Примерами сакральности могут быть и Трептов-парк в Берлине, и памятник Витис в Каунасе или некоторые невероятно ценные произведения искусства. Существует множество нерелигиозных вещей, которым мы поклоняемся, и мы поклоняемся им с религиозным запалом. Поэтому вопрос сакральности может быть связан со всеми упомянутыми вами вещами, как и многим другим. Я пишу об этом подробнее в своей недавно опубликованной книге «Экспресс-метод».




Размышляя в работах на тему технологической текучести, ритуалов, сакрального и секулярного контекстов (как, например, в “Habitaball” или “Agents”), вы часто обращаетесь к архаичным практикам, а также к маргинальному научному опыту (как в случае с “Demikhov Dog”). Какими вы видите отношения между наукой, духовностью, искусством и этикой сегодня?
Я действительно ссылаюсь на архаичные практики, но при этом стараюсь показать, что они, используя выражение Азимова, «неправильнее неправильного». Я либо критикую и поднимаю эти вопросы – как в видеоработе “Agents”, где я подчеркиваю инструментолизованный характер литовской деревянной скульптуры в контексте этнического ренессанса, начавшегося в советское время в 1970-х годах, когда создаются новые нарративы с выдуманными мифами, которые маскируются под древние. Либо по-бунтарски перерабатываю и выдумываю определенные структуры, чтобы подчеркнуть их вымышленный характер и абсурдность. Как при создании инсталляции “Habitaball” – на открытом пейнтбольном поле из вымышленных играющих существ, которую я показывала на Рижской биеннале.
С точки зрения науки мы потеряли кучу времени. Столько абсурдных идей лежат в основе мифов и псевдонаучных теорий, которые преследуют нас и по сей день. «Если повторение и воспроизведение фантазий не делает их более реальными, то повторение и воспроизведение насилия усиливает насилие», – говорит Бонавентура Ндикунг в тексте «Те, кто мертвы, не уходят никогда». Я стараюсь постоянно помнить об этом. Искусство имеет неотъемлемое право на фантазию, но некоторые фантазии могут быть полными насилия. Меня успокаивает мысль о том, что ошибки, возможно, важнейшая часть на пути к исправлению ситуации, поэтому мы должны продолжать говорить о том, что пошло не так.

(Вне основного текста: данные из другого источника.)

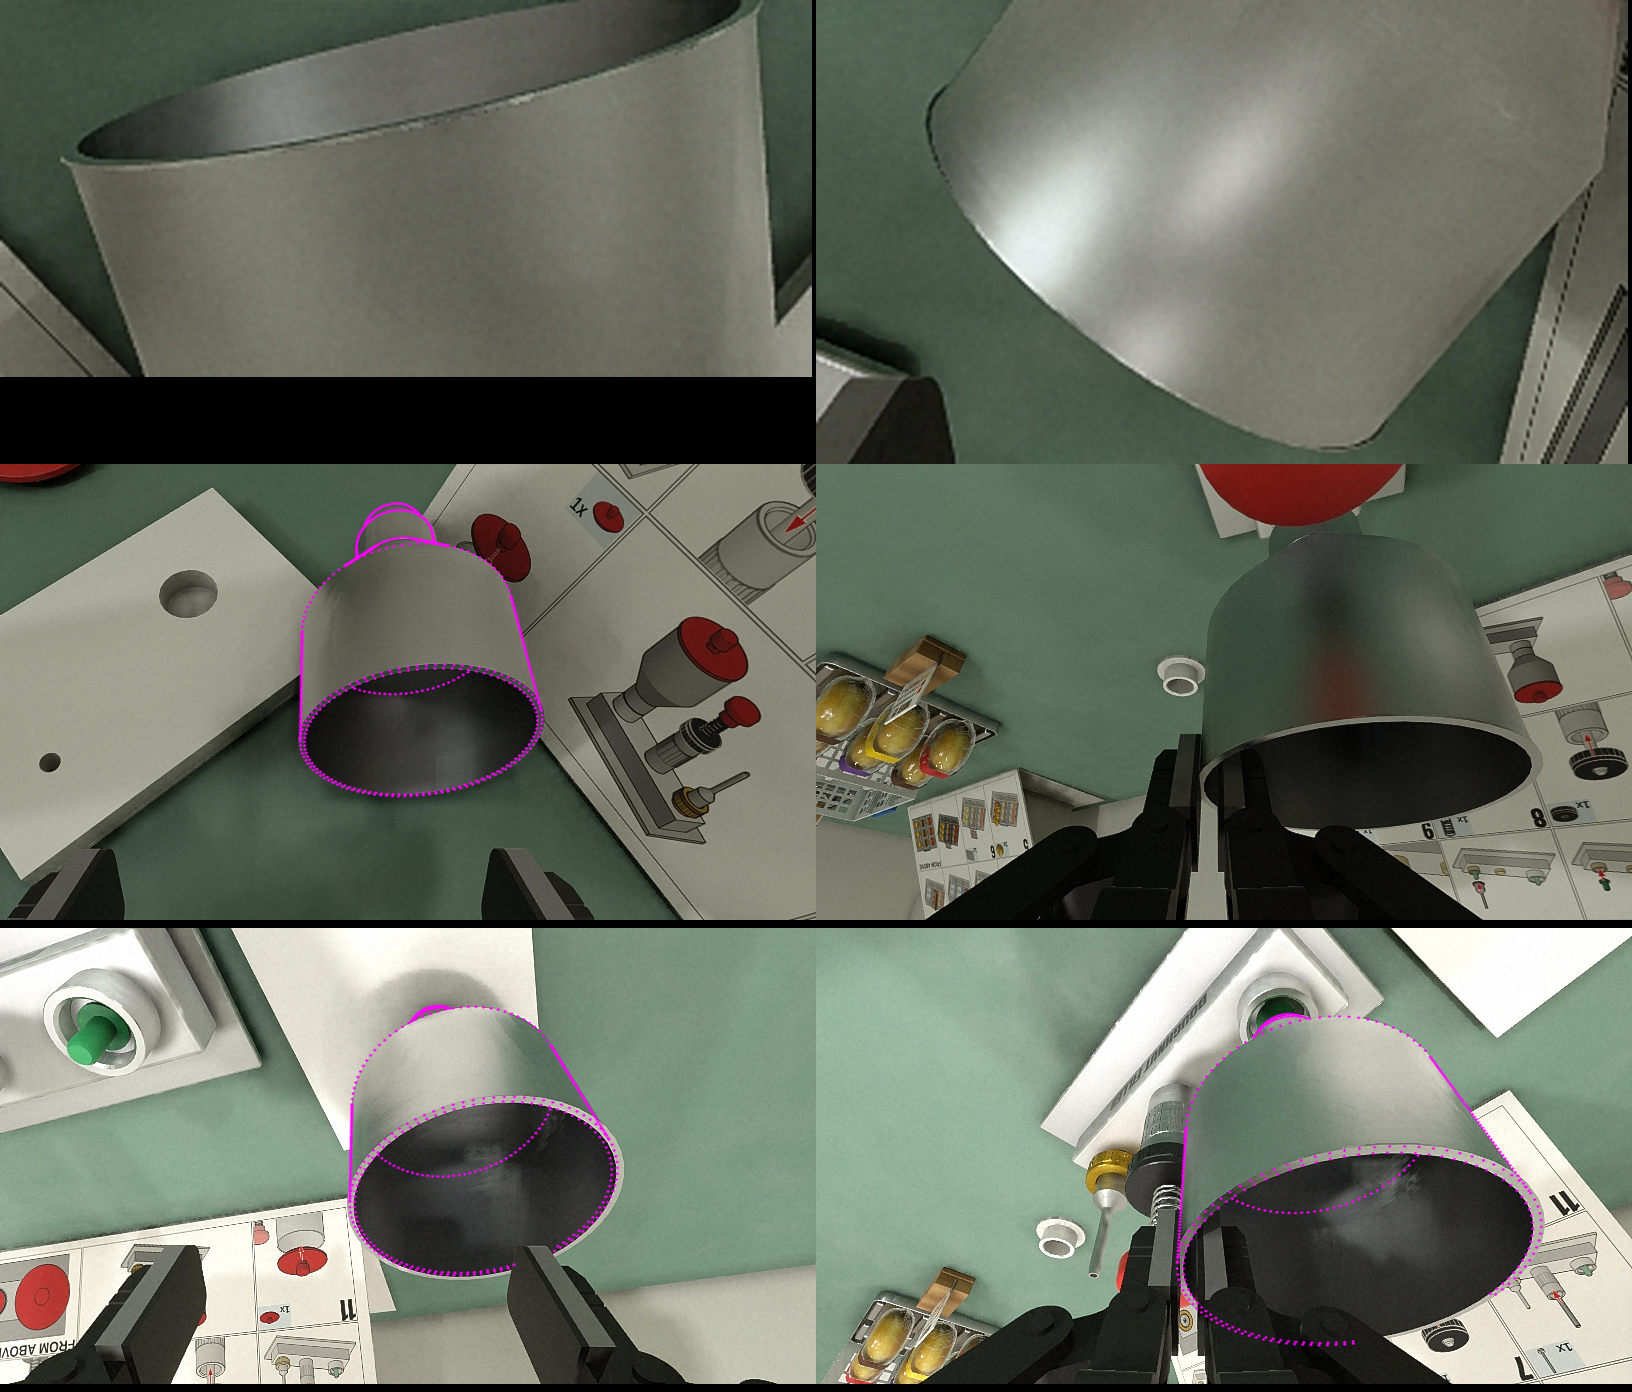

Как вы работаете с институциональным миром? Каким вы видите эффективное сотрудничество между художником и галереей? Или вы предпочитаете сотрудничество в основном с большими институциями. обеспечивающими узнаваемость?
Я только недавно приобрела первый опыт работы с галереями и пока не представлена ни в одной из них. Большая часть моего опыта до сих пор была связана с некоммерческими проектными пространствами, учреждениями или виртуальными и выездными мероприятиями. В книге «Иллюзии заботы» Бонавентура Ндикунг называет выставку «мероприятием познания» и пишет: «Все “мероприятия”, которые считаются факультативными для кураторства, такие как дополнительные программы, симпозиумы, public programs, перформансы, чтения и многое другое, на самом деле являются важнейшими компонентами самой выставки, поскольку художники и темы, о которых они говорят, получают разнообразные перспективы развития». С институциональным миром я взаимодействую именно таким образом, пытаясь работать с людьми, которые рассматривают выставки как мероприятия познания, а также занимаются «факультативной» работой, искренне интересуясь дискурсами, произведениями искусства и тем, как они влияют на процесс осознавания перемен в культуре и обществе.